Под началом великого ловчего Сьера де Бриквиля разъезжают, охотясь за детьми, посланцы его по селам и местечкам. Не удовлетворенный добычей их Жиль всматривался часто в окна замка и испытующе разглядывал юных нищих, которые подходили за милостыней, прельщенные славой о его щедрости. Он приказывал забирать в замок и ввергать в тюремное подземелье тех из них, наружность которых подстегивала его вожделения. И там оставались они, пока не чувствовал маршал влечения насладиться яствами плоти.
Скольких детей умертвил он, предварительно осквернив? Поглощенный насилиями, распаленный жаждою убийств, он не знал этого сам! Источники того времени исчисляют, что им загублено от семисот до восьмисот жертв, но число это, по-видимому, преуменьшено, неточно. Опустошены целые местности. Перевелись юноши в селении Тиффож. Нет больше в Сюзе детей мужского пола. Трупами завалено целое подземелье одной из башен Шанптосе! Гильом Гилере, один из свидетелей, показаний которого имеются в следственных актах, объявляет, будто «некий Дю Жарден рассказывал ему, что нашел в названном замке бочку, набитую телами мертвых детей».
До сих пор еще сохранились следы его злодеяний. Два года назад какой-то врач открыл в Тиффоже подземную темницу, в которой оказалось множество костей и черепов.
Мы знаем, что Жиль сознался в невероятнейших жертвоприношениях, знаем, что друзья его подтвердили ужасные подробности.
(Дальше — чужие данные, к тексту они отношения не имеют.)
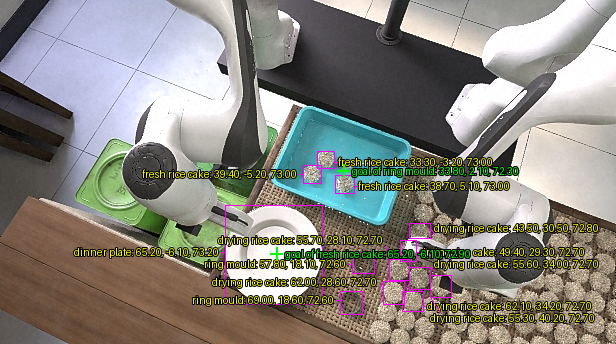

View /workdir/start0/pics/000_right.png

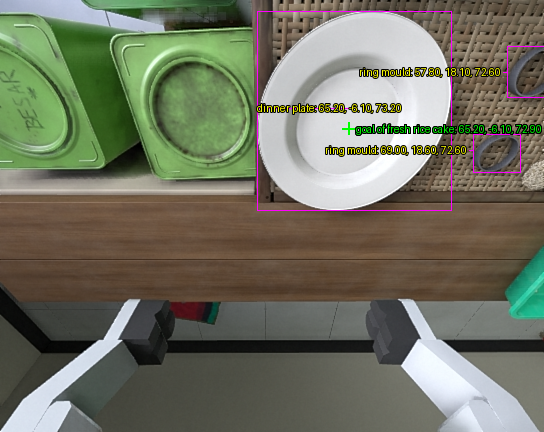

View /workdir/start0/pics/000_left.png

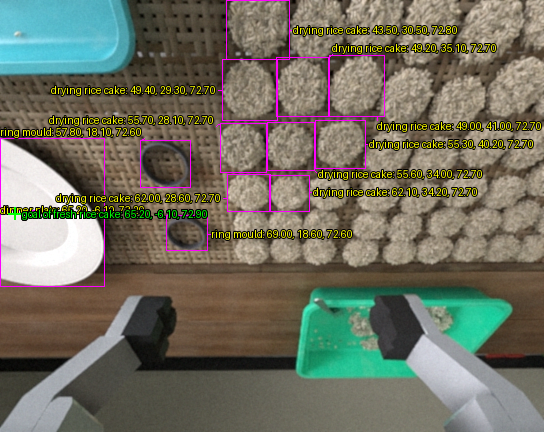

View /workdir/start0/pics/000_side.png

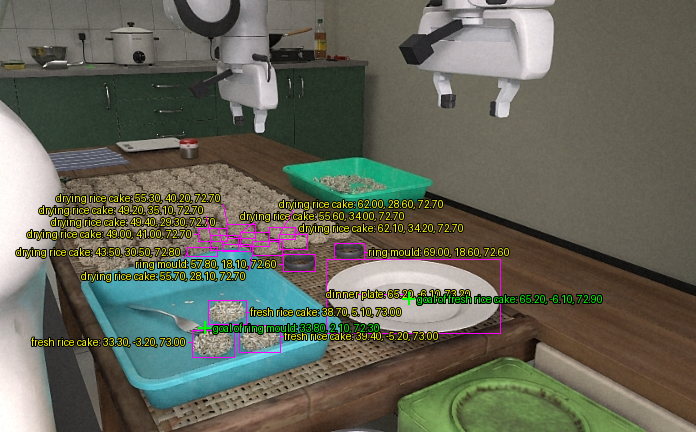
В сумерках, разгорячив свои чувства тяжелой, сочной дичью, распаленные, одурманенные жаром насыщенных пряностями напитков, удалялись в один из глухих покоев замка Жиль и его друзья. Туда приводили из подземной тюрьмы мальчиков. Их раздевали, затыкали им рот. Маршал щупал их, насиловал, затем закалывал их ударами кинжала, наслаждаясь, отсекал одну часть тела за другой. Иногда вскрывал грудь и устами припадал к трепещущим легким. Распоров живот, нюхал рану, руками раздирал ее зияющее отверстие и садился на растерзанное тело.
Обагрившись кровавой жидкой грязью теплых внутренностей, он слегка оборачивался и через плечо любострастно созерцал последние трепеты, предсмертные судороги. По собственным его словам, «сильнее всего наслаждался он муками, слезами, ужасом кровью, и не было для него больше радости, утехи выше».